Hi everyone,
Many of you might be familiar with carpet plots (Power, 2017) as they are also created if you run fmriprep
. They are a great way to get an overview of functional MRI images and give also the opportunity to asses the quality of an image.
I was always curious if we perhaps can adapt the carpet plots as proposed by Power and adjust them just a bit to get even more information from a 4D image. I explored some different approaches and would be very curious about your thoughts, ideas, and feedbacks.
I created a detailed notebook that explains the steps I undertook (see here), but let me quickly summarize my different carpet plot approaches.
Original Carpet plot
The following is a “standard” carpet plot. Y-axis depicts all the voxels in the fMRI image, and the x-axis shows the timecourse per voxel over all volumes. Voxels above the red line are from gray matter (GM), voxels between the red and blue line are from white matter (WM) and voxels below the blue line are from CSF.
The functional image that we see here was already preprocessed (slice time correction, motion corrected, temporal filter (high-pass of 100s) and spatially smoothed.
We can see that there is some kind of structure in this carpet plot. This becomes even clearer when we compute the average timecourse over all voxels and compute the 5th power thereof.
Interestingly enough, those spikes are not very strongly related to the FD signal or the motion parameters.
Offset carpet plot
My first idea was to profit from the RGB channels in color images to plot three different information in the carpet plot. Therefore I decided to use R for the original time course, G for a shift of +1 and B for a shift of -1.

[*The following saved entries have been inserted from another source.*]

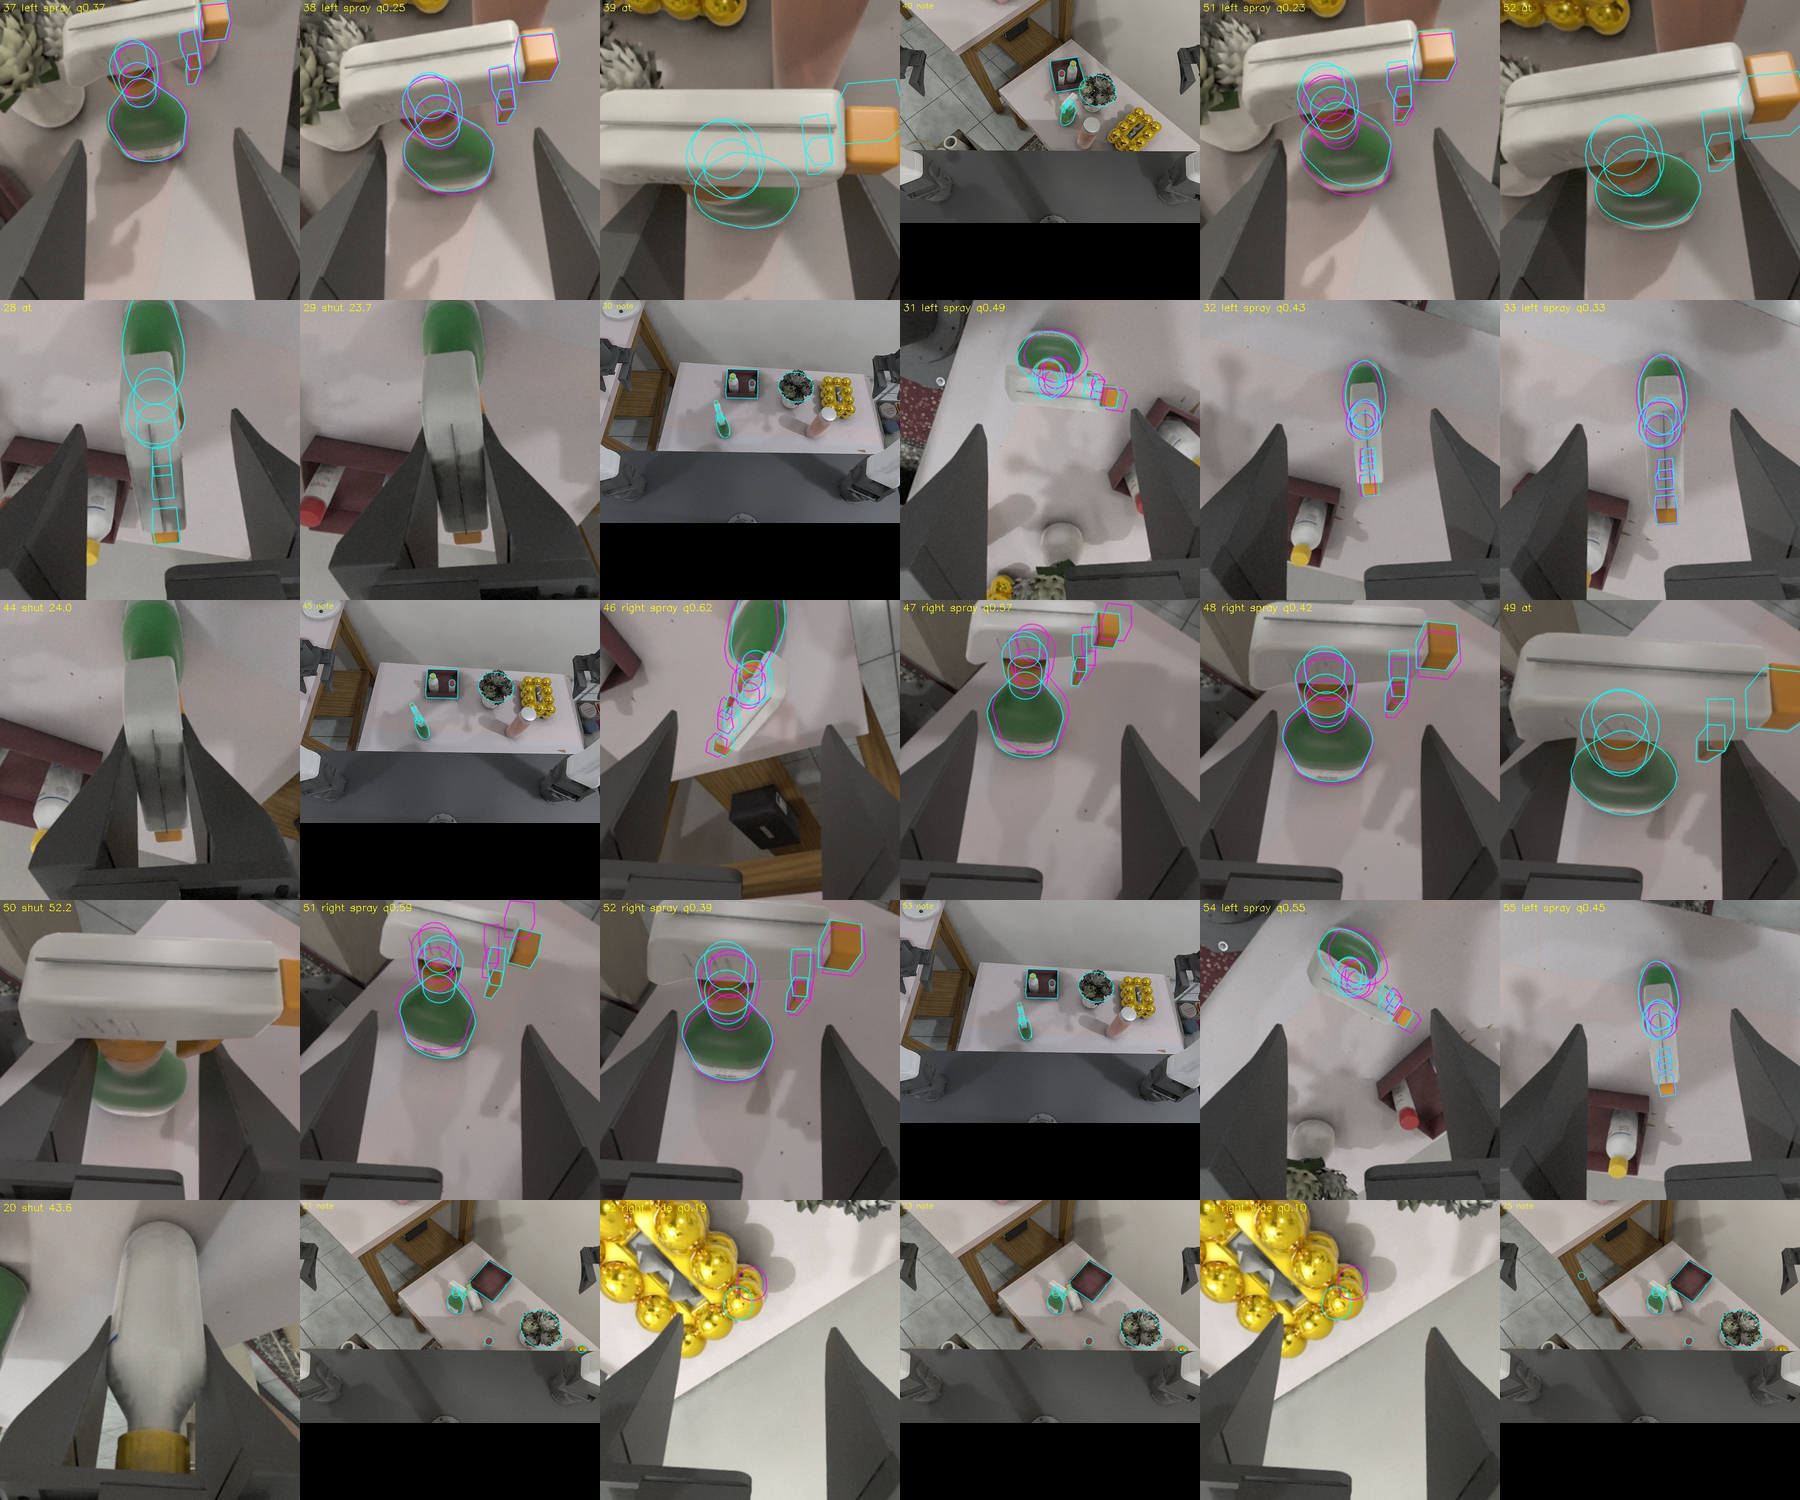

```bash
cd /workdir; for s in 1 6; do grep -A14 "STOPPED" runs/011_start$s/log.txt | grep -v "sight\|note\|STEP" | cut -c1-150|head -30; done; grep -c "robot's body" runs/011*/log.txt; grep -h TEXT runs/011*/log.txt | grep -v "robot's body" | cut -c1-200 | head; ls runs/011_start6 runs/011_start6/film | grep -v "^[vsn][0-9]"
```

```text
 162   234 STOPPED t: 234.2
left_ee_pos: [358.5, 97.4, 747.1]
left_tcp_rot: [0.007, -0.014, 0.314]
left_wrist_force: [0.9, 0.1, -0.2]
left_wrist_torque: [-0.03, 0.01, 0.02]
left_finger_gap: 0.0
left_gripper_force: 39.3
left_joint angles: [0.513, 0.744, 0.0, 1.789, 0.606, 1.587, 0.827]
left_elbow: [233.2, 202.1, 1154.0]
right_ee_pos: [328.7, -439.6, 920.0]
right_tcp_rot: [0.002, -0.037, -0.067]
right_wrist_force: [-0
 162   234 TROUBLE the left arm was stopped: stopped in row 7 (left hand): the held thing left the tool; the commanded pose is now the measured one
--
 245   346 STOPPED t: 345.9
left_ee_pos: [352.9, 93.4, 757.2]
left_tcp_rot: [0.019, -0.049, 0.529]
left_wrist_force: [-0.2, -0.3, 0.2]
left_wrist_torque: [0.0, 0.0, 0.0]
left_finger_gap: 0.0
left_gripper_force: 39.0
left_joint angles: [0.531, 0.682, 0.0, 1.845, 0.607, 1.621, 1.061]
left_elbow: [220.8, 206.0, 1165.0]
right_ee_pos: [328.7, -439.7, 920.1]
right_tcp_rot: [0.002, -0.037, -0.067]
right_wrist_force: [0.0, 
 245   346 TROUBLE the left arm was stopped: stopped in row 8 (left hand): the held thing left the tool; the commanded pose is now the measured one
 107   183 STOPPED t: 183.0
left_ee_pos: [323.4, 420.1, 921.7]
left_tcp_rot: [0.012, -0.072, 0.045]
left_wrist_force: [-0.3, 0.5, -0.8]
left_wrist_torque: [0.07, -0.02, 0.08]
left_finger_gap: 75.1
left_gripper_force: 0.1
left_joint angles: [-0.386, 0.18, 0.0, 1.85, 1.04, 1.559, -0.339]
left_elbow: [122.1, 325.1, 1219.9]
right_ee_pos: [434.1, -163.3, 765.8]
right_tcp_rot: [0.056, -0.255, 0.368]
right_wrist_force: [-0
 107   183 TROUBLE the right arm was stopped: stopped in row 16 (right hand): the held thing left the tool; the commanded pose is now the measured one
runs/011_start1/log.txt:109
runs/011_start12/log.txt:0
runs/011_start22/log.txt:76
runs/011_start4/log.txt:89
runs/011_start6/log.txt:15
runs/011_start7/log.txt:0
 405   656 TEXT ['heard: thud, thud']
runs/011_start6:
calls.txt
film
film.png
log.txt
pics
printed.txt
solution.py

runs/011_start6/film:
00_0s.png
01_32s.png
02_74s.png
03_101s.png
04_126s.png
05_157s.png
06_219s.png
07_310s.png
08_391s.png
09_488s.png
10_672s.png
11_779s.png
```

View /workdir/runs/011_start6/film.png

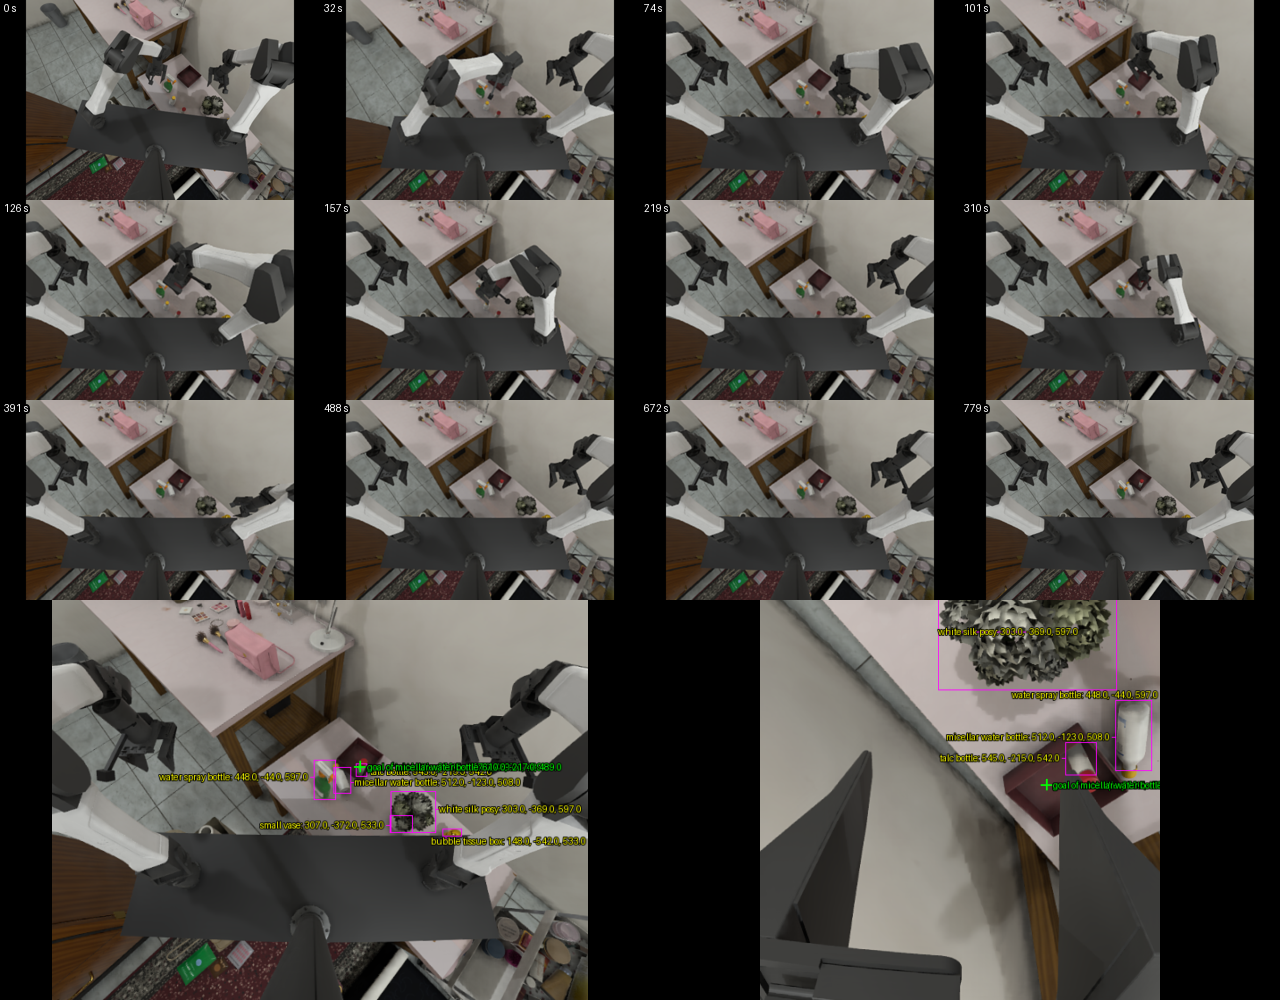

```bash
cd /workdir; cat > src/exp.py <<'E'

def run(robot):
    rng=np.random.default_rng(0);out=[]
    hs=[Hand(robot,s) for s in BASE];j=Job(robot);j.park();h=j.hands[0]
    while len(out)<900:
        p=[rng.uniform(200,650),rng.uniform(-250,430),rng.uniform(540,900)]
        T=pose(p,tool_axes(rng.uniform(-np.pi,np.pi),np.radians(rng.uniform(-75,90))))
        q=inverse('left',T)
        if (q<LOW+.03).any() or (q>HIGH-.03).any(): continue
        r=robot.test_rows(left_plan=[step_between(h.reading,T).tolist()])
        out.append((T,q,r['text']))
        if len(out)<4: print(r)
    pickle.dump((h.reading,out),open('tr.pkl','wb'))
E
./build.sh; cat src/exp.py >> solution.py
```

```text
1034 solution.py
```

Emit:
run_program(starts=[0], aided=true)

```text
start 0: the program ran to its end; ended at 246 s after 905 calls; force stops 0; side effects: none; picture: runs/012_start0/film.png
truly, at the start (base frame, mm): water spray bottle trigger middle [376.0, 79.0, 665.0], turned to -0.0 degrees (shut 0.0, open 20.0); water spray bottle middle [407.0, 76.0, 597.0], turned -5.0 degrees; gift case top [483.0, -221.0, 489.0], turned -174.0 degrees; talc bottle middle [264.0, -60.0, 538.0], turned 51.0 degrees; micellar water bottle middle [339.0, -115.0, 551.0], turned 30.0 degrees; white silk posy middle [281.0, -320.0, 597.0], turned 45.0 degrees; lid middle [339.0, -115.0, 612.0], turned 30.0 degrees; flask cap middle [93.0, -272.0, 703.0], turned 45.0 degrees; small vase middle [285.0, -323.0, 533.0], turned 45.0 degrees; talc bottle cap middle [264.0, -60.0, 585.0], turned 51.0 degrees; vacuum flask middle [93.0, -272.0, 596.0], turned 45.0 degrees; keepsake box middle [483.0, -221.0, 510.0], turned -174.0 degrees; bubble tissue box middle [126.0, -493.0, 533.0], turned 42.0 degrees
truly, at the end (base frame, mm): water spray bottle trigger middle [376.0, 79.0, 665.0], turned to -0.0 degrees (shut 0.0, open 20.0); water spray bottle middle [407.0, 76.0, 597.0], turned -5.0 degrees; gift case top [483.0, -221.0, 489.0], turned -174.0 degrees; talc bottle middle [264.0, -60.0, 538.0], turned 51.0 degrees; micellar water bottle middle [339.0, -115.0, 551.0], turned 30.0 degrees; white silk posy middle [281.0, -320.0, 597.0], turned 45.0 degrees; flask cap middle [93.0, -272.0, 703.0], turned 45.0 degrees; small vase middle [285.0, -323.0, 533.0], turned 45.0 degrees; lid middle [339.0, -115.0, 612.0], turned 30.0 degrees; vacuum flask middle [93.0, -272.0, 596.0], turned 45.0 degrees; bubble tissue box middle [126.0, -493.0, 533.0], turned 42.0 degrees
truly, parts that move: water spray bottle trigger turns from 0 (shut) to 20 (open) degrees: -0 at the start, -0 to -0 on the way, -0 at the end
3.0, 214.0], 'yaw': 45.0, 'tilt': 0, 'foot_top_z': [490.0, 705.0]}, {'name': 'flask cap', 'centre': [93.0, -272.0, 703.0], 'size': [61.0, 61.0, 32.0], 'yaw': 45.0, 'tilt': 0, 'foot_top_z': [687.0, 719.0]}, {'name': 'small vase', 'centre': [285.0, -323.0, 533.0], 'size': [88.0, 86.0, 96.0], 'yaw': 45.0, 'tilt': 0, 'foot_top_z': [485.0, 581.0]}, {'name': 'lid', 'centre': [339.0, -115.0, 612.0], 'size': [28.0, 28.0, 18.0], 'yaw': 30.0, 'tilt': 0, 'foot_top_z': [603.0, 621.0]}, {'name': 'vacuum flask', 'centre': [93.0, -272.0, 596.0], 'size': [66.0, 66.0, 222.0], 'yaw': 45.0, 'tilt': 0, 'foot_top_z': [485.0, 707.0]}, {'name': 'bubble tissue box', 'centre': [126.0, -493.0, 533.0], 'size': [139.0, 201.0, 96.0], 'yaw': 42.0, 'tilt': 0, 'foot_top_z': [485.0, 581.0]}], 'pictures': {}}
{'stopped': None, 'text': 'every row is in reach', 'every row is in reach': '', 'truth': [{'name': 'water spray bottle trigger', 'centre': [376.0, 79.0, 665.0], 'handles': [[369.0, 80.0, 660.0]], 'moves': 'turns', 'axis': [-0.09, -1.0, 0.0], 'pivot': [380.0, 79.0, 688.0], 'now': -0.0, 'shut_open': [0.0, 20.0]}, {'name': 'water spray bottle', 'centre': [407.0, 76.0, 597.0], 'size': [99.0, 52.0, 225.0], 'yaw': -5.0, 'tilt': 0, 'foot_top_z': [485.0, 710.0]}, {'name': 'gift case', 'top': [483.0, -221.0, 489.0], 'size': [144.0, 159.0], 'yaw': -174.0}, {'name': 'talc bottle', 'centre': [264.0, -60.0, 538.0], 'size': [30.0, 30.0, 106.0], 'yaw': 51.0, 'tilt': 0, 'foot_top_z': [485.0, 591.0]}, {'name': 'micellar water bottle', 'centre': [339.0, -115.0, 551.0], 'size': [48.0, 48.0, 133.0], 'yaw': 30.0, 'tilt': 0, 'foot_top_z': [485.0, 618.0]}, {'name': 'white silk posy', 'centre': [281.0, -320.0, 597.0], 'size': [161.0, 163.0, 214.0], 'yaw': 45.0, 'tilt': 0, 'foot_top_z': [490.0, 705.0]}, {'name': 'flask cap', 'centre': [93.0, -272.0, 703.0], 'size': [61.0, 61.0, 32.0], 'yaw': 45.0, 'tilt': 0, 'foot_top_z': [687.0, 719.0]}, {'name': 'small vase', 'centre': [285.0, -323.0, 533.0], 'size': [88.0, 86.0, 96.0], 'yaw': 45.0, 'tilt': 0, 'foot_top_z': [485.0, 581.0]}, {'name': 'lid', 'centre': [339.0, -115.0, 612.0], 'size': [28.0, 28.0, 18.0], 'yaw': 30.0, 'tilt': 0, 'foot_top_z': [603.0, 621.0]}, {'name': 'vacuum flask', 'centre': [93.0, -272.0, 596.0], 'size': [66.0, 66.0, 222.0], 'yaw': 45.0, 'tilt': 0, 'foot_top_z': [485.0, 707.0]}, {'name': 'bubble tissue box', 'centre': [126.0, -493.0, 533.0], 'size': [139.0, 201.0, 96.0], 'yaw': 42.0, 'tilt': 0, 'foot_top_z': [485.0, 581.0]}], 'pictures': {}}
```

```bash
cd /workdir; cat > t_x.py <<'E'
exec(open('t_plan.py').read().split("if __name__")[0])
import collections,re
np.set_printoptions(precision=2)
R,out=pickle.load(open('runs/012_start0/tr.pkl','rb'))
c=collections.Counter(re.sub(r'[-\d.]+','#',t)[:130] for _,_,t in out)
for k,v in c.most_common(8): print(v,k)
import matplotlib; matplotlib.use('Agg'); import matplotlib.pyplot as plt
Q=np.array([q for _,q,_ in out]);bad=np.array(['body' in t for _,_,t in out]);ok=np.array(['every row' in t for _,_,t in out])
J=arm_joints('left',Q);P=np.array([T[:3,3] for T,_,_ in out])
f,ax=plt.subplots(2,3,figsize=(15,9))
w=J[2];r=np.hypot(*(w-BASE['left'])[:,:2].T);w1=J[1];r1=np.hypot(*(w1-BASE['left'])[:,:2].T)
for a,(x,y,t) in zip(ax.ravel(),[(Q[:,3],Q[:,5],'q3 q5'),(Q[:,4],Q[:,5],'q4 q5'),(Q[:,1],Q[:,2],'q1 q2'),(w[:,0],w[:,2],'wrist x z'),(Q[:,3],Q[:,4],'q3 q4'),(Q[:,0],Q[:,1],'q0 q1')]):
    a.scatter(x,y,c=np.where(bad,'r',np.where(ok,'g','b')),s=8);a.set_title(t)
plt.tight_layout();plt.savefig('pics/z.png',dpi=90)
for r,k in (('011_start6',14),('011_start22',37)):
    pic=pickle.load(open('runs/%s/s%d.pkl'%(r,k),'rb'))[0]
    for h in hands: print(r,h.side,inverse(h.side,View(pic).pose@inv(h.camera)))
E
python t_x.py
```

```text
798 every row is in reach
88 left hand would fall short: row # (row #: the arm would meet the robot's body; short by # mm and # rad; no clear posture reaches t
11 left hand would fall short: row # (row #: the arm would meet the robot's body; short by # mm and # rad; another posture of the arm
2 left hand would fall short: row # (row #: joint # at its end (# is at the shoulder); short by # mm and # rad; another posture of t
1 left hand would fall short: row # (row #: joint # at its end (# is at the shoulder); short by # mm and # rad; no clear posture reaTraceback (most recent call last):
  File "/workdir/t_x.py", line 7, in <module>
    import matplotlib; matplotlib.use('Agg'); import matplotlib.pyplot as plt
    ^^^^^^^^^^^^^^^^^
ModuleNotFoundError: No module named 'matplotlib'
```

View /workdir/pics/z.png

This approach gives us some more information, but it’s actually rather difficult to detect the color information that is hidden in the carpet plot.
Derivative carpet plot
My next approach uses again the RGB channel approach, but this time we’re plotting the original signal (R), the first (G) and the second (B) derivative of the signal.
This is already much easier to understand!
Power spectrum carpet plot
Next, I was curious if we perhaps can get some information from the frequencies hidden in the time course. I’ve computed the power spectral density per voxel. The thinking was that the three different regions (GM, WM, and CSF) should show a different power spectrum.
It is difficult to see, but the GM region seems to have a bit higher density of high frequencies when compared to CSF.
PCA carpet plot
Again another approach uses PCA to find additional information in the data. The PCA was fitted on the GM data and the components were then multiplied with the time course of all voxels. The first product of the first three (because of RGB plotting) components is shown in the following carpet plot. The thinking was, that the components top three components in the GM should hopefully be somewhat different from the signal in WM and CSF regions.
ICA carpet plot
The same approach as before, but this time using an ICA.